Turnover tax killing Italian online sports betting

ITALY’S TURNOVER TAX KILLING THE COUNTRY’S LICENSED SPORTS BETTING OPERATORS

Italy’s licensed sports betting operators are withering under the market’soppressive tax regime, according to speakers at a recent seminar in Rome organized by gambling law practitioners DLA Piper. To illustrate this point, the licensed betting operators in attendance were told that Italy’s online sports betting spend slipped from €168m in 2009 to just €135m in 2013, while the UK’s more mature market somehow managed to increase sector spending from €489m to €776m over the same period.

The chief suspect in Italy’s sports betting decline is the stipulated tax on betting turnover, which is currently set between 2% and 5% depending on the number of possible outcomes of an individual wager.

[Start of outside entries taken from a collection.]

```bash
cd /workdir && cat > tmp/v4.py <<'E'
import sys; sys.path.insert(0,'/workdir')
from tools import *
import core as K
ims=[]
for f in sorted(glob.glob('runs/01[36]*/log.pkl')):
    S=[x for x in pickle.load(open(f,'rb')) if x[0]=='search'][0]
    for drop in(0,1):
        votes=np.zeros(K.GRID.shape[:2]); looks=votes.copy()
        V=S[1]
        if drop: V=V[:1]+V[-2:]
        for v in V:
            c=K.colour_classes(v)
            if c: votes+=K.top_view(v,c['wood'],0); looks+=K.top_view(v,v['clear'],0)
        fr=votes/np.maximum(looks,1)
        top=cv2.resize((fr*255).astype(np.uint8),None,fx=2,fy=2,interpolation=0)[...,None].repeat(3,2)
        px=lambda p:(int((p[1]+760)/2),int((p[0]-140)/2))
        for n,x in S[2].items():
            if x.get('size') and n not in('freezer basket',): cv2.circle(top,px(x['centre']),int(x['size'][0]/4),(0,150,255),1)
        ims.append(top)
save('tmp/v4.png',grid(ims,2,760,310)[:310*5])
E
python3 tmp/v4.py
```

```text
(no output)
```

The University of Milan’s Marco Pilanzi demonstrated the worse case scenario of this tax regime via Italian regulator AAMS’ own figures from September 2012, when the net return to Italy’s licensed sports betting operators was –€1m, yet these operators were still required to ante up a collective €2.7m in taxes to the state for the month.

The sports betting tax is all the more onerous given that Italy has declared that both exchange betting and virtual sports betting operators will face a 20% tax on gross gaming revenue (GGR) when companies like Betfair get the official nod to open for business next year. This has traditional fixed-odds betting operators wondering whether their already struggling businesses are about to take a further hit as punters explore these other options to obtain more bang for their betting buck (or euro).